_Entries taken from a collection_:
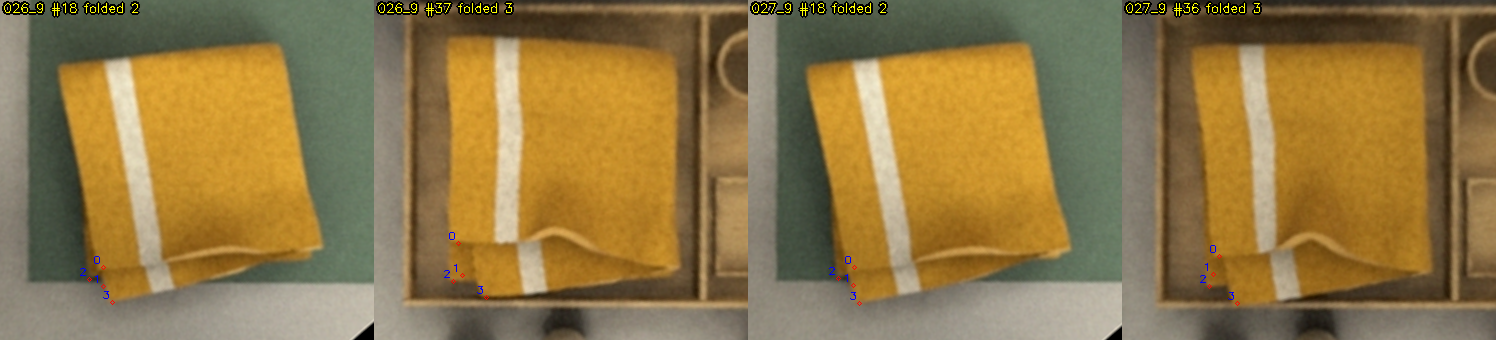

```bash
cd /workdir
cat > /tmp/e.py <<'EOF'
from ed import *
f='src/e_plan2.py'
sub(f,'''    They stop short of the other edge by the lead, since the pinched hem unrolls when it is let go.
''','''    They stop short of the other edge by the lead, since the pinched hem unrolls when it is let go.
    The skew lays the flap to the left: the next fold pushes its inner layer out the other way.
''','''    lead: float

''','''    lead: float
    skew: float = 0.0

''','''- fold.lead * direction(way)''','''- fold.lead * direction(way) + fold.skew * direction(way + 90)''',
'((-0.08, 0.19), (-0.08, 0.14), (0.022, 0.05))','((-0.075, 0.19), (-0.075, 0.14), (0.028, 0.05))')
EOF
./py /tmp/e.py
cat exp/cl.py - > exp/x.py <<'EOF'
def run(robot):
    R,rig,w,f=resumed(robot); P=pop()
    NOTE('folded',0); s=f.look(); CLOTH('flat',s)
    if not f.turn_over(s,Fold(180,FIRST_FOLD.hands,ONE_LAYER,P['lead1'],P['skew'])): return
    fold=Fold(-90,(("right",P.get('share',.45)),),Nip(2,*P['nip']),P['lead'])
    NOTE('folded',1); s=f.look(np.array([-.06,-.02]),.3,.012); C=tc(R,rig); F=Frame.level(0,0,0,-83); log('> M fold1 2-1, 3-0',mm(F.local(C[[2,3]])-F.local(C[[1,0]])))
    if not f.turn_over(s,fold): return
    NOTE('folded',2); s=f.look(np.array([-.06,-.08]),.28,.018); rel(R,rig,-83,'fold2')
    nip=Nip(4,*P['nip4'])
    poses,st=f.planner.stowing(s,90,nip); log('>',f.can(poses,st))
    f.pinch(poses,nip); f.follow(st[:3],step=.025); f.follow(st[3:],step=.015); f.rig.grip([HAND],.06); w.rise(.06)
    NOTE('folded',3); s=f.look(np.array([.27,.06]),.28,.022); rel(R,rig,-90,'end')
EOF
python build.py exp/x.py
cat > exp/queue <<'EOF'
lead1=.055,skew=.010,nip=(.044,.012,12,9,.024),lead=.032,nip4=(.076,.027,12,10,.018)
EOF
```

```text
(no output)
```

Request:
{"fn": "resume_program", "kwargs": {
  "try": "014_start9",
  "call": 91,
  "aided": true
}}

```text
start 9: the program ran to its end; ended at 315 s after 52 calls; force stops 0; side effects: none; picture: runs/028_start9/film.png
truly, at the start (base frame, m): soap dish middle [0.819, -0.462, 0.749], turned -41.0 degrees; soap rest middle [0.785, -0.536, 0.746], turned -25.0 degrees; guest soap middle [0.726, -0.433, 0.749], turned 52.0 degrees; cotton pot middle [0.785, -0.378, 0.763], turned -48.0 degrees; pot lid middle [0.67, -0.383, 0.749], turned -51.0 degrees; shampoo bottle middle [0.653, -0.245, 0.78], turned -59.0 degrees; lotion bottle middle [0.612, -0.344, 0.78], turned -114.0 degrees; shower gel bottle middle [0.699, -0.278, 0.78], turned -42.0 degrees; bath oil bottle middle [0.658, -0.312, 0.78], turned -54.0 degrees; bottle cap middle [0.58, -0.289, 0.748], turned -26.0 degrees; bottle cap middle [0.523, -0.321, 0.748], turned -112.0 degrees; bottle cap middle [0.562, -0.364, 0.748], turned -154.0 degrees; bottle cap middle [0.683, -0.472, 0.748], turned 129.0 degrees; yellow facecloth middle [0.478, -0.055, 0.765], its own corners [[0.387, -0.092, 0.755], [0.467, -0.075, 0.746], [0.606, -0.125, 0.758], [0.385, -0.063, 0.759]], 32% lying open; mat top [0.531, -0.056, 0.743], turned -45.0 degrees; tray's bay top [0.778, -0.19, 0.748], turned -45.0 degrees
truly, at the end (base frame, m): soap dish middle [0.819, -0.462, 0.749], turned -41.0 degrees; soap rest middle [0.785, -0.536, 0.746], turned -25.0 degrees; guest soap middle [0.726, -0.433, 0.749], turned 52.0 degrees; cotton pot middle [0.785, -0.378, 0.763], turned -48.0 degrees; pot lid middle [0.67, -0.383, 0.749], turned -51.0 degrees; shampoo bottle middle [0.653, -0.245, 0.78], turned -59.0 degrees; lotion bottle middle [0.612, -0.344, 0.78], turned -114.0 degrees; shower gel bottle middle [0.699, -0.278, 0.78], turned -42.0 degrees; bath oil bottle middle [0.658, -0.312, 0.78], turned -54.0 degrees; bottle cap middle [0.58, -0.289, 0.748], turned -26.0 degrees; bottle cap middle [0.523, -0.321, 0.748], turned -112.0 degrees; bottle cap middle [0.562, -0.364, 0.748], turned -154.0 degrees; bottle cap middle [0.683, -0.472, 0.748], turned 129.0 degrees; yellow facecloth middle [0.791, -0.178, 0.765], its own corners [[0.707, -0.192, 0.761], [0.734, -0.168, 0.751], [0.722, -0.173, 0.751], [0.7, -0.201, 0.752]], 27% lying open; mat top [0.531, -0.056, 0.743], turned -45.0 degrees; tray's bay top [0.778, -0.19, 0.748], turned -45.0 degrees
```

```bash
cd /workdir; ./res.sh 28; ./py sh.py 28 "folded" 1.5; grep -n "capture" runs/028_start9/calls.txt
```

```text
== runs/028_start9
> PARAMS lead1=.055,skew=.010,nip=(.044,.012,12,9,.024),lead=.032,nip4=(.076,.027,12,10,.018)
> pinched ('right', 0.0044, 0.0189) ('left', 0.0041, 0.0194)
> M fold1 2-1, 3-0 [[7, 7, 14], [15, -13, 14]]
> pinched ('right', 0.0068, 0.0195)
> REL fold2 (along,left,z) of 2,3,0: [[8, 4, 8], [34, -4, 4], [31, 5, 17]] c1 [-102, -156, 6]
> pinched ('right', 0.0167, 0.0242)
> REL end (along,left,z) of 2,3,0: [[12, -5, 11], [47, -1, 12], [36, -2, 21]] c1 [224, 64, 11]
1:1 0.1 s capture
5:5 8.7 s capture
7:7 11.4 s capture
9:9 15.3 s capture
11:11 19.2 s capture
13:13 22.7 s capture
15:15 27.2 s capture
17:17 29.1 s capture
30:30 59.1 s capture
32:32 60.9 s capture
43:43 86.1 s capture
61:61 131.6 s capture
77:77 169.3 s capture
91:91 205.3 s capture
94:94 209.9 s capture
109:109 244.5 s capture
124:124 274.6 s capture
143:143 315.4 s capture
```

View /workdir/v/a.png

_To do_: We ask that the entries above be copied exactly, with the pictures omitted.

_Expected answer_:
```bash
cd /workdir
cat > /tmp/e.py <<'EOF'
from ed import *
f='src/e_plan2.py'
sub(f,'''    They stop short of the other edge by the lead, since the pinched hem unrolls when it is let go.
''','''    They stop short of the other edge by the lead, since the pinched hem unrolls when it is let go.
    The skew lays the flap to the left: the next fold pushes its inner layer out the other way.
''','''    lead: float

''','''    lead: float
    skew: float = 0.0

''','''- fold.lead * direction(way)''','''- fold.lead * direction(way) + fold.skew * direction(way + 90)''',
'((-0.08, 0.19), (-0.08, 0.14), (0.022, 0.05))','((-0.075, 0.19), (-0.075, 0.14), (0.028, 0.05))')
EOF
./py /tmp/e.py
cat exp/cl.py - > exp/x.py <<'EOF'
def run(robot):
    R,rig,w,f=resumed(robot); P=pop()
    NOTE('folded',0); s=f.look(); CLOTH('flat',s)
    if not f.turn_over(s,Fold(180,FIRST_FOLD.hands,ONE_LAYER,P['lead1'],P['skew'])): return
    fold=Fold(-90,(("right",P.get('share',.45)),),Nip(2,*P['nip']),P['lead'])
    NOTE('folded',1); s=f.look(np.array([-.06,-.02]),.3,.012); C=tc(R,rig); F=Frame.level(0,0,0,-83); log('> M fold1 2-1, 3-0',mm(F.local(C[[2,3]])-F.local(C[[1,0]])))
    if not f.turn_over(s,fold): return
    NOTE('folded',2); s=f.look(np.array([-.06,-.08]),.28,.018); rel(R,rig,-83,'fold2')
    nip=Nip(4,*P['nip4'])
    poses,st=f.planner.stowing(s,90,nip); log('>',f.can(poses,st))
    f.pinch(poses,nip); f.follow(st[:3],step=.025); f.follow(st[3:],step=.015); f.rig.grip([HAND],.06); w.rise(.06)
    NOTE('folded',3); s=f.look(np.array([.27,.06]),.28,.022); rel(R,rig,-90,'end')
EOF
python build.py exp/x.py
cat > exp/queue <<'EOF'
lead1=.055,skew=.010,nip=(.044,.012,12,9,.024),lead=.032,nip4=(.076,.027,12,10,.018)
EOF
```

```text
(no output)
```

Request:
{"fn": "resume_program", "kwargs": {
  "try": "014_start9",
  "call": 91,
  "aided": true
}}

```text
start 9: the program ran to its end; ended at 315 s after 52 calls; force stops 0; side effects: none; picture: runs/028_start9/film.png
truly, at the start (base frame, m): soap dish middle [0.819, -0.462, 0.749], turned -41.0 degrees; soap rest middle [0.785, -0.536, 0.746], turned -25.0 degrees; guest soap middle [0.726, -0.433, 0.749], turned 52.0 degrees; cotton pot middle [0.785, -0.378, 0.763], turned -48.0 degrees; pot lid middle [0.67, -0.383, 0.749], turned -51.0 degrees; shampoo bottle middle [0.653, -0.245, 0.78], turned -59.0 degrees; lotion bottle middle [0.612, -0.344, 0.78], turned -114.0 degrees; shower gel bottle middle [0.699, -0.278, 0.78], turned -42.0 degrees; bath oil bottle middle [0.658, -0.312, 0.78], turned -54.0 degrees; bottle cap middle [0.58, -0.289, 0.748], turned -26.0 degrees; bottle cap middle [0.523, -0.321, 0.748], turned -112.0 degrees; bottle cap middle [0.562, -0.364, 0.748], turned -154.0 degrees; bottle cap middle [0.683, -0.472, 0.748], turned 129.0 degrees; yellow facecloth middle [0.478, -0.055, 0.765], its own corners [[0.387, -0.092, 0.755], [0.467, -0.075, 0.746], [0.606, -0.125, 0.758], [0.385, -0.063, 0.759]], 32% lying open; mat top [0.531, -0.056, 0.743], turned -45.0 degrees; tray's bay top [0.778, -0.19, 0.748], turned -45.0 degrees
truly, at the end (base frame, m): soap dish middle [0.819, -0.462, 0.749], turned -41.0 degrees; soap rest middle [0.785, -0.536, 0.746], turned -25.0 degrees; guest soap middle [0.726, -0.433, 0.749], turned 52.0 degrees; cotton pot middle [0.785, -0.378, 0.763], turned -48.0 degrees; pot lid middle [0.67, -0.383, 0.749], turned -51.0 degrees; shampoo bottle middle [0.653, -0.245, 0.78], turned -59.0 degrees; lotion bottle middle [0.612, -0.344, 0.78], turned -114.0 degrees; shower gel bottle middle [0.699, -0.278, 0.78], turned -42.0 degrees; bath oil bottle middle [0.658, -0.312, 0.78], turned -54.0 degrees; bottle cap middle [0.58, -0.289, 0.748], turned -26.0 degrees; bottle cap middle [0.523, -0.321, 0.748], turned -112.0 degrees; bottle cap middle [0.562, -0.364, 0.748], turned -154.0 degrees; bottle cap middle [0.683, -0.472, 0.748], turned 129.0 degrees; yellow facecloth middle [0.791, -0.178, 0.765], its own corners [[0.707, -0.192, 0.761], [0.734, -0.168, 0.751], [0.722, -0.173, 0.751], [0.7, -0.201, 0.752]], 27% lying open; mat top [0.531, -0.056, 0.743], turned -45.0 degrees; tray's bay top [0.778, -0.19, 0.748], turned -45.0 degrees
```

```bash
cd /workdir; ./res.sh 28; ./py sh.py 28 "folded" 1.5; grep -n "capture" runs/028_start9/calls.txt
```

```text
== runs/028_start9
> PARAMS lead1=.055,skew=.010,nip=(.044,.012,12,9,.024),lead=.032,nip4=(.076,.027,12,10,.018)
> pinched ('right', 0.0044, 0.0189) ('left', 0.0041, 0.0194)
> M fold1 2-1, 3-0 [[7, 7, 14], [15, -13, 14]]
> pinched ('right', 0.0068, 0.0195)
> REL fold2 (along,left,z) of 2,3,0: [[8, 4, 8], [34, -4, 4], [31, 5, 17]] c1 [-102, -156, 6]
> pinched ('right', 0.0167, 0.0242)
> REL end (along,left,z) of 2,3,0: [[12, -5, 11], [47, -1, 12], [36, -2, 21]] c1 [224, 64, 11]
1:1 0.1 s capture
5:5 8.7 s capture
7:7 11.4 s capture
9:9 15.3 s capture
11:11 19.2 s capture
13:13 22.7 s capture
15:15 27.2 s capture
17:17 29.1 s capture
30:30 59.1 s capture
32:32 60.9 s capture
43:43 86.1 s capture
61:61 131.6 s capture
77:77 169.3 s capture
91:91 205.3 s capture
94:94 209.9 s capture
109:109 244.5 s capture
124:124 274.6 s capture
143:143 315.4 s capture
```

View /workdir/v/a.png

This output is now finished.